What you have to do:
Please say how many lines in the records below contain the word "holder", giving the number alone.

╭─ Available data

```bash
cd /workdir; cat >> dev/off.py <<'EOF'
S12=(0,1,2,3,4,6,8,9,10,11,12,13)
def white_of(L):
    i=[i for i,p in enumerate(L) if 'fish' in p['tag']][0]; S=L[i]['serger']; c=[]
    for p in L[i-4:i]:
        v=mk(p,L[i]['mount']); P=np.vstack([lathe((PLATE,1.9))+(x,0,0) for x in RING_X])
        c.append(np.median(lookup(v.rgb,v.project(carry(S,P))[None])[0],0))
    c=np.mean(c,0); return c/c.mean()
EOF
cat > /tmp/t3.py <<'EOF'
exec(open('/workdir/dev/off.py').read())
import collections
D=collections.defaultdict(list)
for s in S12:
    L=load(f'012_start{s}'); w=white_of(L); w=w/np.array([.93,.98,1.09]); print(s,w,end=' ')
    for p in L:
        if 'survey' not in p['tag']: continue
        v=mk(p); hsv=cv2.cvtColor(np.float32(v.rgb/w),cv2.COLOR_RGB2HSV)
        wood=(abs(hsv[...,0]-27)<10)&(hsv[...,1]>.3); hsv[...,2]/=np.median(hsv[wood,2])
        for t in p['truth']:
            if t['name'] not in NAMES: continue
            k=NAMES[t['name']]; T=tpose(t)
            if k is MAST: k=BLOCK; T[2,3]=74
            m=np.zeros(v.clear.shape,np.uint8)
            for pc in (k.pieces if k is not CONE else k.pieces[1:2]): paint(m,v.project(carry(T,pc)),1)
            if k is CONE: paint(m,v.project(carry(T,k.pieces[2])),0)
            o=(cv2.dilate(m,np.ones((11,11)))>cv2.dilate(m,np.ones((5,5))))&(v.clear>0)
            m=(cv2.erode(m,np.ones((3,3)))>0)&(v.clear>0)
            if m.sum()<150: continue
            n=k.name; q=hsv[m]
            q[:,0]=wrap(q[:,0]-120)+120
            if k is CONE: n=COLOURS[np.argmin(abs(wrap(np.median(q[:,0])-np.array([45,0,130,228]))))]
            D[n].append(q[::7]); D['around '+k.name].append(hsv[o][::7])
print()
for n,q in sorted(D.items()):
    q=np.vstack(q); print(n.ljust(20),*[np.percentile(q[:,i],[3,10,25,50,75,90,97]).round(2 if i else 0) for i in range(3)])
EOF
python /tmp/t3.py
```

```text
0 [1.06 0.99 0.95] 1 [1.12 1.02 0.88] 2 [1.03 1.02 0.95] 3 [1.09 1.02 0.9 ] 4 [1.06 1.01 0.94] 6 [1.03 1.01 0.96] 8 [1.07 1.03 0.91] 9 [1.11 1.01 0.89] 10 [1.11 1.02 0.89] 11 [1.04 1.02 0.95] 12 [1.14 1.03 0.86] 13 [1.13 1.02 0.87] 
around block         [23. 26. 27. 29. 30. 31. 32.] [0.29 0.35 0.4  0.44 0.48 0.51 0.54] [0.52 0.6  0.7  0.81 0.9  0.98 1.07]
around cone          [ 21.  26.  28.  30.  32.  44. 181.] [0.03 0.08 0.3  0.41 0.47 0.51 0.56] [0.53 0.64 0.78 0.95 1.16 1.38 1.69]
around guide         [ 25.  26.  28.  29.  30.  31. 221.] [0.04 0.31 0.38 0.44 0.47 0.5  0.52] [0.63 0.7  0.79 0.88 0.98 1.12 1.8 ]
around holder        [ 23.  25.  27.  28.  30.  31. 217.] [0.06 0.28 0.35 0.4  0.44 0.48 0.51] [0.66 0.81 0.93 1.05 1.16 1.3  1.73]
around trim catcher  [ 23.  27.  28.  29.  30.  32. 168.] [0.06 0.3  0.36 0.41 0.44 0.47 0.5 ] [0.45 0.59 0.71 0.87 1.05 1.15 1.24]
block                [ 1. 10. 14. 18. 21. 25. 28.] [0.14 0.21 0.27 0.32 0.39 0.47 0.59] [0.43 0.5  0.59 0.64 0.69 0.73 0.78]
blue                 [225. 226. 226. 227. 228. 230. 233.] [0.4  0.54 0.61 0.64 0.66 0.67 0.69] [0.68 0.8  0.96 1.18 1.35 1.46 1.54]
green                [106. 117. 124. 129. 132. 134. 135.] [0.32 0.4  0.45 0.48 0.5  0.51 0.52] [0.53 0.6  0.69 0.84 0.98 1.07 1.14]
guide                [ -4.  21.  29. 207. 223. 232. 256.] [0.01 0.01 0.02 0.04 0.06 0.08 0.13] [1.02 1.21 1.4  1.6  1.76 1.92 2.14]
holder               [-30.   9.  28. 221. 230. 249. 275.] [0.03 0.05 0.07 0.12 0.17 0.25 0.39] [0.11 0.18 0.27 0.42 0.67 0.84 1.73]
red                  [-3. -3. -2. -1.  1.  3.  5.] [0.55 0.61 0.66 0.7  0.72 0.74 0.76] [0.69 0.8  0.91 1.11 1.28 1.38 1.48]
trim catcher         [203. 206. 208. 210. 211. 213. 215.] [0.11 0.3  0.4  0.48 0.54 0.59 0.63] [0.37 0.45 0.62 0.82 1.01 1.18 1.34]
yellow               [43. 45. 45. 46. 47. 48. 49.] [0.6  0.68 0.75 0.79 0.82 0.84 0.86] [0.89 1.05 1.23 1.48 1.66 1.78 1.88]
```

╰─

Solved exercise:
2